The evangelist John (JN 8: 21-30) offers another story of failure to see healing that is offered because of mired misunderstandings.

Jesus said to the Pharisees: “I am going away and you will look for me, but you will die in your sin. Where I am going you cannot come.” So the Jews said, “He is not going to kill himself, is he, because he said, ‘Where I am going you cannot come’?” The very sin that the Pharisees will “die in” is the sin of blindness, the failure to see the great gift offered by our God in the person of Jesus the Christ. They so misunderstand Jesus’ mission of love and redemption that they think he is going to commit suicide! Finally, their rigid misunderstanding brings them to the very brink of their failure when they ask him:

“WHO ARE YOU?”

And it is from this question, that Jesus, reveals his identity as it would be framed in the rigid mindset of these people who will not see the serpents of blindness that have bitten them so treacherously:

“When you lift up the Son of Man, then you will realize that I AM, and that I do nothing on my own, but I say only what the Father taught me.

As in the case of the children of Israel, it will take the terrible misunderstanding by the Pharisees (read us) concerning Jesus’ identity to reveal exactly Who he is. It will take the placement of Jesus on the cross of our bitter complaining and violent ingratitude to allow us to first see that which needs healing and then to actually begin to receive the gift of healing.

Healing is painful. Cures do not come easy. The grace though IS the truth that healing is always gift! Could this be what Jesus is so desperately trying to explain to us in His life, death and resurrection? Can we begin to fathom in our hearts that we have a God Who is Love come to earth just to embrace us? For some strange reason, it takes us being bitten by sometimes self-directed projects of pain as well as the inexplicable mysterious suffering that we all must endure in order for us to see this Love. Paradoxically, we have to be bitten so that we can receive the gift.

Life bites us in so many ways, but it is how we treat the bite that either allows for us to be transformed and healed or to become complaining and sick. As much as we may want to figure out why this or that happens to us, or why we find ourselves in this particular predicament, the more important aspect may be that we realize, appreciate, and take advantage of the ever present opportunity to be healed. And this healing comes from Love itself, which means that it comes from Christ – it comes from the body of Christ – all of US! In this way we are not alone, so that what Jesus is telling the Pharisees in today’s Gospel is exactly what we are offered…

The one who sent me is with me.
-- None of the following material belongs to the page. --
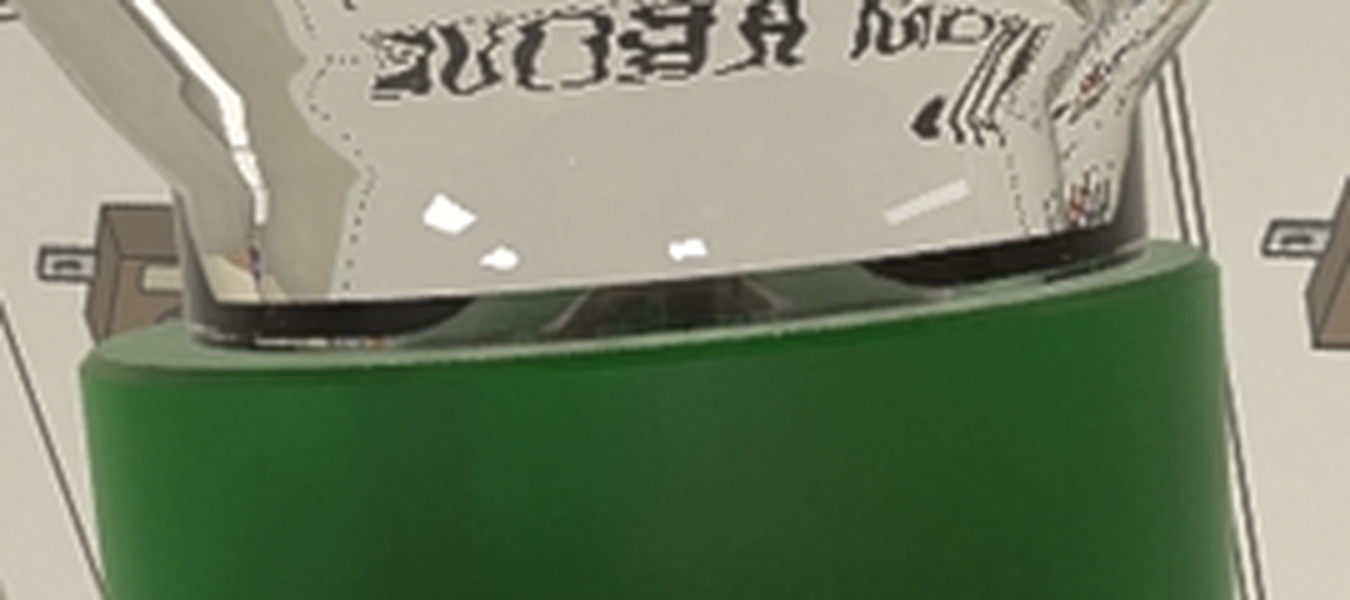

He has not left me alone,

 Inasmuch as Jesus’ personal relationship with His Father gave him the strength and trust to Love, so it is with us.

In the beautiful 1995 film The Cure, written by Paul Emmons, an 11 year old with AIDS is befriended by his next-door-neighbor, and the two boys run away to seek out a cure for the sickness. The film intimately shows how it is precisely the cure of companionship in their journey together that graces the lives of not only the two boys but all those around them. The real sickness of loneliness, misunderstanding and bigotry are healed in the brokenness of these lives.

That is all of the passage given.